Friday, May. 24, 2019
By Marie Mischel
Intermountain Catholic

My friend asked incredulously, “You got up at 3 a.m. to go bird watching?”

Well, yeah, because by 6 a.m. I was parked alongside a mountain road, watching the rising sun tint pink the snow-capped peaks. The only sounds were the songs of the vesper sparrows and meadowlarks, the sharp whistles and trills from the one providing a musical counterpoint to the liquid stream of notes from the other. Greater sage-grouse contributed the drum line – a low beat coming from a pouch in their esophagus, which they inflate with up to a gallon of air before squeezing it out in a soft “boom, boom, boom.”

The vesper sparrow belongs to the taxonomic species Pooecetes, meaning grass dweller. Both its scientific and common names are apt, for it inhabits grasslands and sings into twilight, the hour of vespers. A small brown and white bird, it tends to be secretive, unlike its neighbor the meadowlark, which at this time of year often can be seen perched on the top branches of a shrub or fence post. Male meadowlarks sport a bright yellow breast with a V-shaped collar. Despite its eye-catching appearance, John James Audubon felt that the bird was so common that it was overlooked by early settlers, so he bestowed on it the scientific name of Sturnella neglecta, (starling-like ignored). These days, however, it is the state bird of six states.

It the pale dawn light I could see neither the sparrows nor the meadowlarks, but I could make out the real reason I was parked in that particular spot. Not too far in front of me were a dozen male greater sage-grouse, parading about in the hopes of impressing a hen.

Viewed head on the male greater sage-grouse looks like a stereotypical old-fashioned English gentleman – bald, with yellow eyebrows, strutting with a puffed-out chest and wearing a thick white scarf. From the rear he offers a different view entirely: His spiky tail feathers fan out like a war bonnet.

Unlike the males, the female greater sage-grouse is unremarkable, a pudgy bird about the size of a chicken, with brown and white feathers that provide camouflage in their desert habitat. Even the males can be difficult to spot except in the early morning hours of breeding season, when they gather at a place known as a lek, an open area where they can be better seen and heard by females.

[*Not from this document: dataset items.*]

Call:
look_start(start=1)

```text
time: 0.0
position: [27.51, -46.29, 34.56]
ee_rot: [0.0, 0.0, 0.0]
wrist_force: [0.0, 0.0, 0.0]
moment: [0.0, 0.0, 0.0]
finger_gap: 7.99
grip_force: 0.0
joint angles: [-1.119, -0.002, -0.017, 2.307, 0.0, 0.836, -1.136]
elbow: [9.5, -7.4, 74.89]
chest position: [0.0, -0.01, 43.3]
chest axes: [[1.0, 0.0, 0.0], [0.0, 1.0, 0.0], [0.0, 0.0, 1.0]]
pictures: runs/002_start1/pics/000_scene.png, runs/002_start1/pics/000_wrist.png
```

Because leks are located in prime areas for mineral extraction or housing development, habitat destruction led to greater sage-grouse being extirpated from five states in their historic range. It is an example of the urgent need to care for our common home that Pope Francis called for in his 2015 encyclical “Laudato Si’.” Conservation of the natural habitat is necessary because destruction of the environment is tied to society’s decline, he said: “The human environment and the natural environment deteriorate together; we cannot adequately combat environmental degradation unless we attend to causes related to human and social degradation.” (LS 48)

Conservationists ask us to consider, in the words of Pope Francis, “What kind of world do we want to leave to those who come after us, to children who are now growing up?” (LS 160)

Myself, I would like to leave a world in which those children can sit alongside a mountain road at dawn, listening to bird songs and watching the sunrise. I want them to be able to find a still, quiet spot that conjures images of Eden and thoughts of God’s creation – the type of place that is becoming increasing rare in our overcrowded, clamoring world.

Such places can be found today in part because there are those who appreciate their value. In 2015, after a decade of conservation work, the population of the greater sage-grouse was stable enough that the federal government decided not to give the bird protection through the Endangered Species Act. Because of that work, I was able to spend a morning contemplating God’s creation. Because of that work, there is hope that those who now are children will be able to do the same when they are my age. But this will only happen if that work is carried on. So, yes, I got up at 3 a.m. to go bird watching, not only for myself but to be able to share the experience in order that others may know conservation is not just for the birds, it’s for future generations.